3.1. Demographic characteristics
The mean age of the residents was 86.5 years, 69% were female, and 44.2% had severe dementia (CDR = 3). Approximately half (53.1%) had completed secondary education, with a mean MMSE score of 8.1. The three CDR groups were similar in demographic characteristics, including age, sex and education. In contrast, the groups differed significantly in the country of birth and first language. More residents in the severe dementia group were born overseas (46.8%), compared with 27.9% in the mild dementia group. Moreover, the severe dementia group consisted of significantly more married participants (40.1%) in comparison with 25.0% and 23.7% in the mild dementia group and the moderate dementia group, respectively (Table 1).
3.2. Clinical characteristics
Significant differences were noted in clinical characteristics. Residents with severe dementia were significantly more likely to have a diagnosis of AD (40.3%) than other dementia diagnoses, whereas residents in the mild dementia group were significantly more likely to have a diagnosis of unspecified dementia.

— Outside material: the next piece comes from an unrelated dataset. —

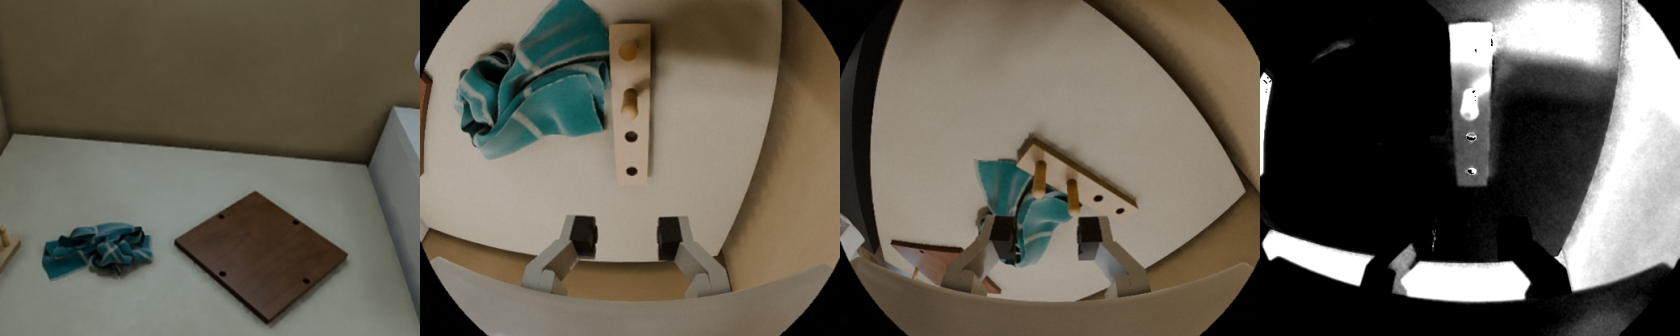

There were significant group differences in MADRS and NPI‐Q severity with residents in the severe dementia group, demonstrating a higher level of symptoms on these outcomes. Residents in the severe dementia group demonstrated a poorer quality of life as assessed by the EQ‐5D‐5L and VAS.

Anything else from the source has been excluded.